В результате дерегулирования финансовых рынков, широкого использования производных инструментов ценных бумаг[28] и обвала инфляции возникла резкая нестабильность процентных ставок, обменных валютных курсов и цен на товары, которые показались бы немыслимыми в предыдущее тридцатилетие. Устоявшиеся формы управления риском не могли помочь в новом мире, нестабильном и пугающем.
С настоятельной потребностью в новых методах управления риском совпали, на наш взгляд, далеко не случайно, впечатляющие технологические достижения, определяющие новейшие технологические уклады. Как раз когда проблема совершенствования контроля над риском стала особенно актуальной, в управлении инвестированием стали использоваться компьютеры и новейшие аналитические и расчетные программы. Можно без большой натяжки предположить, что и интернет возник, чтобы в одной из важнейших функций информационно быстро, точно и защищено обслуживать финансовые рынки. Впечатляющие возможности усилили чувство отчуждения, но одновременно значительно увеличили скорость обработки данных и умножили возможности реализации сложных стратегических решений.
Начиналась новейшая эпоха в управлении риском, причем концепции, технологии и методы управления риском использовались финансовыми системами, но потребители были разбросаны далеко за пределами рынка капиталов.
Возникли новые приемы минимизации рисков на основе разработки новых инструментов (фьючерсов и опционов), о которых речь пойдет далее.
В наши дни производные финансовые инструменты отличаются от использовавшихся в прошлом только в ряде отношений: они оцениваются математически, а не произвольно и на глазок; стали сложнее риски, от которых они должны защищать; их конструируют и ими управляют с помощью компьютеров; их используют для решения новых задач. Но не этим определяются причины их стремительно растущей популярности.

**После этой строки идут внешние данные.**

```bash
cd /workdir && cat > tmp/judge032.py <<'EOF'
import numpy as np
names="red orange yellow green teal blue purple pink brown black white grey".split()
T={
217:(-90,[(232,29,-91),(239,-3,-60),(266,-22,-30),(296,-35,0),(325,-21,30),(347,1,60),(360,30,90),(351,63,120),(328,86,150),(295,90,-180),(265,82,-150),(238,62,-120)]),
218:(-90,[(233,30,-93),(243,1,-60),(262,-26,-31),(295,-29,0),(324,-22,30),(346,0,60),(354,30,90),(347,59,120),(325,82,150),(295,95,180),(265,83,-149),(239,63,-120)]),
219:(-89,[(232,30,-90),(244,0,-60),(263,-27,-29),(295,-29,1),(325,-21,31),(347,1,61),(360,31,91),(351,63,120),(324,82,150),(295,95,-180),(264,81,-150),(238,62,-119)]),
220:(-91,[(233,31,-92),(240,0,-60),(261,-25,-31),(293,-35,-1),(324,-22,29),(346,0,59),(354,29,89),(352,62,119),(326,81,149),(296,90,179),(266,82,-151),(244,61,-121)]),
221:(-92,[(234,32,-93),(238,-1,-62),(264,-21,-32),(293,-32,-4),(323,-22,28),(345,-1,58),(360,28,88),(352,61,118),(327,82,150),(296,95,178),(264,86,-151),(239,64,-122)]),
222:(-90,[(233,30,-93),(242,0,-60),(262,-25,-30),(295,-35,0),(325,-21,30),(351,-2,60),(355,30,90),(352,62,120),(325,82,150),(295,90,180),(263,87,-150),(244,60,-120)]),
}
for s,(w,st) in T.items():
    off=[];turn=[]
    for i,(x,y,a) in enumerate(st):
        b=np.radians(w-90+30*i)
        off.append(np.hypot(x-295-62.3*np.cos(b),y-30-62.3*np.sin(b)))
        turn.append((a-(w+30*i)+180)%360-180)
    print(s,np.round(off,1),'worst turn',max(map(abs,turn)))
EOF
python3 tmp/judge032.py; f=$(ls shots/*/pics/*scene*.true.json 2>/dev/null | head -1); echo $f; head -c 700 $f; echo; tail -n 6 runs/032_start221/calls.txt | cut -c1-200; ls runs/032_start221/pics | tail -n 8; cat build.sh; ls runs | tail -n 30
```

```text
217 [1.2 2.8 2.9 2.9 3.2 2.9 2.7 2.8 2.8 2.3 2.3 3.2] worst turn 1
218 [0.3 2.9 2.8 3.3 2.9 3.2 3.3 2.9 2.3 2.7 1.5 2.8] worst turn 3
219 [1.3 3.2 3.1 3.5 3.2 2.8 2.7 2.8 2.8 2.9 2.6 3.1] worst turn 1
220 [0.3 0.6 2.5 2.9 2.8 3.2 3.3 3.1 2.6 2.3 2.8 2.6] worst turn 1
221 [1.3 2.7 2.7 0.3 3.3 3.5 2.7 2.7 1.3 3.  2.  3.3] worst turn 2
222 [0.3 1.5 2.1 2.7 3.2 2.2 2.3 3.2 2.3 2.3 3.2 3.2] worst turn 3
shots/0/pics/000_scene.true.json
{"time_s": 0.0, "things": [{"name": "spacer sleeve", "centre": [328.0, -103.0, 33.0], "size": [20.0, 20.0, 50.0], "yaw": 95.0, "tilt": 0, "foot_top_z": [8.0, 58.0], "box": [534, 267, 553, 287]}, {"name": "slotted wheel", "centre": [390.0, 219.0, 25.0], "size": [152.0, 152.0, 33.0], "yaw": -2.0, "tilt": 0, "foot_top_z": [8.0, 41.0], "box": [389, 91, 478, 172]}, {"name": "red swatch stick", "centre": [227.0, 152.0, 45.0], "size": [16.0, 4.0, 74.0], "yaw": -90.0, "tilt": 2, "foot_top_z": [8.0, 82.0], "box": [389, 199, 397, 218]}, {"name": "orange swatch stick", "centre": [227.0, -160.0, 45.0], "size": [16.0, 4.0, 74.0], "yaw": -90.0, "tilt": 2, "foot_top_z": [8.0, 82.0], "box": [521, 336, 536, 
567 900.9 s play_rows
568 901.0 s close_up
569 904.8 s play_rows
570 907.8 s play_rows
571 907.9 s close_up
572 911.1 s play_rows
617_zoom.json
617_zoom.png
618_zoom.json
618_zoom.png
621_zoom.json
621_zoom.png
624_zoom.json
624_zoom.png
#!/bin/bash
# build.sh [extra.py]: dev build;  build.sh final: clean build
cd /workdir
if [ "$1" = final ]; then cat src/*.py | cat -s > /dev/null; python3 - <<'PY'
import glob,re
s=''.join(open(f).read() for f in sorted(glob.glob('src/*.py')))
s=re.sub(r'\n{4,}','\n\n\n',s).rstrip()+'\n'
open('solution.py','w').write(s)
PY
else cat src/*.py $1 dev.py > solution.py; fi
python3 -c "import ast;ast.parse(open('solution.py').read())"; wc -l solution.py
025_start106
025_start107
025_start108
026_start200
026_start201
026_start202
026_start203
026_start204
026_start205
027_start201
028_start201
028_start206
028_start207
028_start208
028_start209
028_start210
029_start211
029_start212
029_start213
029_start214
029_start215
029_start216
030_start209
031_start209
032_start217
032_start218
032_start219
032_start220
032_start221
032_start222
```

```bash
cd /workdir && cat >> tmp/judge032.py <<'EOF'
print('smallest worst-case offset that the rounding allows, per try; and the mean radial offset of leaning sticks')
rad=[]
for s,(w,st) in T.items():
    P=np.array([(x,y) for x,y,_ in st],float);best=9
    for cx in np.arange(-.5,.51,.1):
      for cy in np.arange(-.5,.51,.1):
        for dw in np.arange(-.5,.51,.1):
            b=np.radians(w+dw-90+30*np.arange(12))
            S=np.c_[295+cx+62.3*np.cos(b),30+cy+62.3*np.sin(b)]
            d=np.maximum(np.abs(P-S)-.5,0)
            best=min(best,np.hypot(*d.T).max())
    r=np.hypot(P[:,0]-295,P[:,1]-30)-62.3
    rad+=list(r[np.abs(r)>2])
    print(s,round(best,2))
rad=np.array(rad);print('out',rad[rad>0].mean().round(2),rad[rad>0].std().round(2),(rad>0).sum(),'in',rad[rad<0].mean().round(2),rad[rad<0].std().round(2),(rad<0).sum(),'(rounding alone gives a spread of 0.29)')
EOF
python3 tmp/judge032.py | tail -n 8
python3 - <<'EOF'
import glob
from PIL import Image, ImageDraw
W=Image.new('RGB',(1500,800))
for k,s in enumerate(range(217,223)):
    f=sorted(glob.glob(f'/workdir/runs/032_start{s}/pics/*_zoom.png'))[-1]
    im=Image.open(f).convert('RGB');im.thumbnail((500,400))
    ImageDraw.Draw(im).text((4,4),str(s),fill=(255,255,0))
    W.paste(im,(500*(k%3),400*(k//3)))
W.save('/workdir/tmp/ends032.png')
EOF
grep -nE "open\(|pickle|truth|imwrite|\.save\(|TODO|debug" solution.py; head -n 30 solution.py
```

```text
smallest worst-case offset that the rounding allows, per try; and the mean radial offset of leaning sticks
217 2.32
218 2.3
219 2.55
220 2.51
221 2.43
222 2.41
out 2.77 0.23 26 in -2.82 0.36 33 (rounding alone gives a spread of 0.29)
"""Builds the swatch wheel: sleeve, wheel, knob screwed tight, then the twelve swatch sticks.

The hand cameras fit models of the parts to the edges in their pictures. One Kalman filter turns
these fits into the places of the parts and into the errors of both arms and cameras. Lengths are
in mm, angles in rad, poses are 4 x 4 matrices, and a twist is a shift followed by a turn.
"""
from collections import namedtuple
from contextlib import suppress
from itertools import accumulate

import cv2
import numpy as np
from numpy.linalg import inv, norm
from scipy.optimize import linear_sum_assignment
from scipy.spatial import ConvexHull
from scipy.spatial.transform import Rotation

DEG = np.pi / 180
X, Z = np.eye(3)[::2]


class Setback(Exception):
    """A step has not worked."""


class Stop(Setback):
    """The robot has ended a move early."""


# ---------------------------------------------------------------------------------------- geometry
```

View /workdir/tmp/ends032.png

Производные нужны только в условиях неустойчивости показателей системы и неопределенности внешней среды, так что их распространенность и растущая популярность хорошо характеризует наше время. Примерно с 1970-х годов неустойчивость и неопределенность стали проявляться в сферах, долгое время отличавшихся стабильностью. До начала 1970-х обменные валютные курсы фиксировались решениями правительств, цены на нефть колебались в узких пределах, а общий уровень цен рос не более чем на 3 или 4% в год. Внезапное появление новых видов риска в областях, ранее считавшихся стабильными, подтолкнуло к поиску новых и более эффективных инструментов управления риском. Производные финансовые инструменты являются не причиной, а симптомом неустойчивости экономики и финансовых рынков.